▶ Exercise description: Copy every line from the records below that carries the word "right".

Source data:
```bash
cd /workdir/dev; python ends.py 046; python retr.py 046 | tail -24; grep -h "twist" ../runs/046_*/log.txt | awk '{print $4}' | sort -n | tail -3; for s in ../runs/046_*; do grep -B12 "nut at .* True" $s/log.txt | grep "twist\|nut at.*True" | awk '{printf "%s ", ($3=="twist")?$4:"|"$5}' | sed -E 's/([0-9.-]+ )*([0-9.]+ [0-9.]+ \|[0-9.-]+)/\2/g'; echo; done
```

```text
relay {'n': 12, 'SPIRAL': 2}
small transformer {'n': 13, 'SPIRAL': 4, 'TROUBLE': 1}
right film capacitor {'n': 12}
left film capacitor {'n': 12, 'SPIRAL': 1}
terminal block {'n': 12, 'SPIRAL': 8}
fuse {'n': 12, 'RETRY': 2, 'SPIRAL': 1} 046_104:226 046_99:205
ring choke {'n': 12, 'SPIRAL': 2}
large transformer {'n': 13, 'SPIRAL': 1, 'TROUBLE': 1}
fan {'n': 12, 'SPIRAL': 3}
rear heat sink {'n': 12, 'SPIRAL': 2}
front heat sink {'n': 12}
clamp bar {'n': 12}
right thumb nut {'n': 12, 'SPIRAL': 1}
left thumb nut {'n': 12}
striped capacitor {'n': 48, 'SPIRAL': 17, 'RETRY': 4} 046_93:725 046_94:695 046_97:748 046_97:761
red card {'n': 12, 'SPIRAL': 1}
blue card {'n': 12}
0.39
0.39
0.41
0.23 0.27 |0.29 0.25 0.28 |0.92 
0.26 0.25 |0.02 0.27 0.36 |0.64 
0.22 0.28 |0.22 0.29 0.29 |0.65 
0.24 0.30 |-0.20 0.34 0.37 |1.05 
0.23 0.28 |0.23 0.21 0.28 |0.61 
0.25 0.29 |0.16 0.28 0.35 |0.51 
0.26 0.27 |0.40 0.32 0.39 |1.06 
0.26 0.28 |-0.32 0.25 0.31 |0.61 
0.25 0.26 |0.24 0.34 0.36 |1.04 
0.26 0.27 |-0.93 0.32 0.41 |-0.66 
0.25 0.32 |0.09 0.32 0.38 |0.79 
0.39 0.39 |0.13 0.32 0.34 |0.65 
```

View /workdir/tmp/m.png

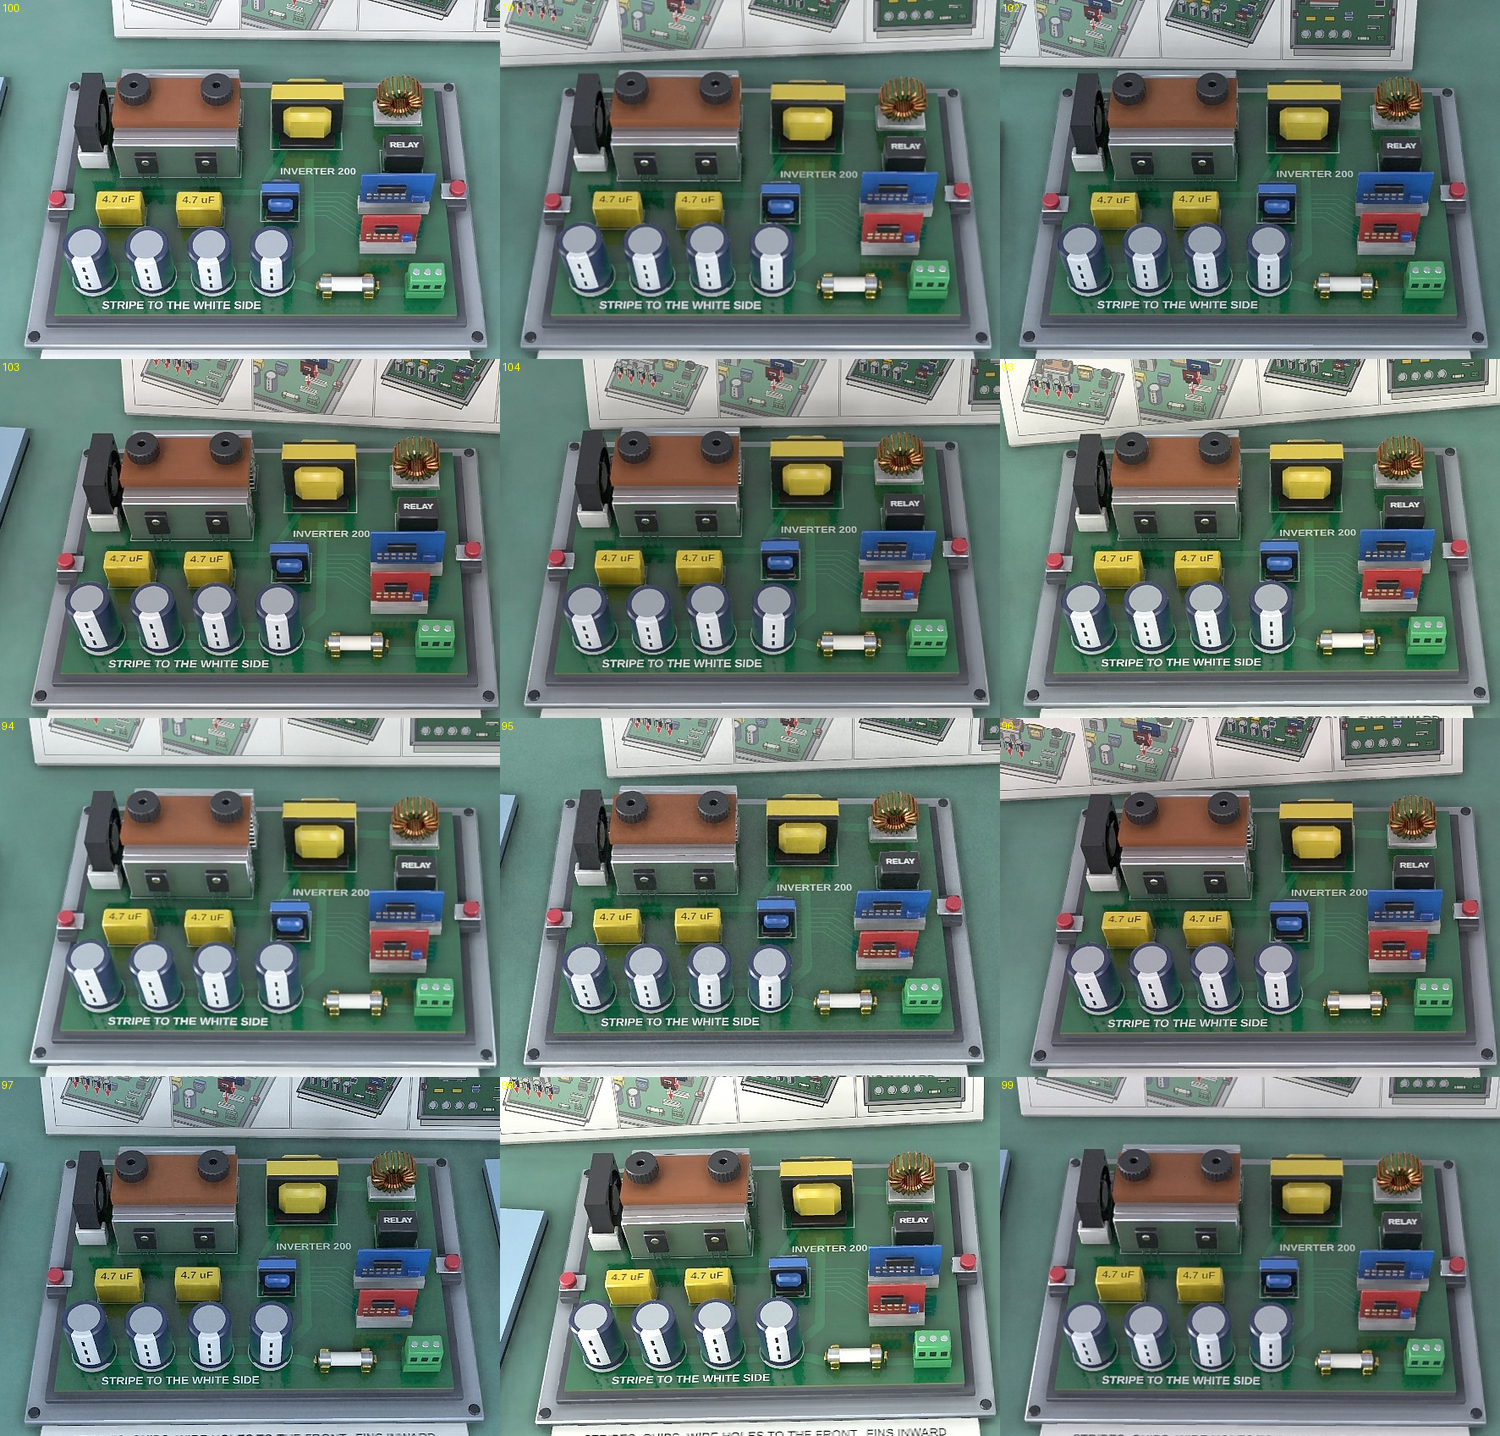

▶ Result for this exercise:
right film capacitor {'n': 12}
right thumb nut {'n': 12, 'SPIRAL': 1}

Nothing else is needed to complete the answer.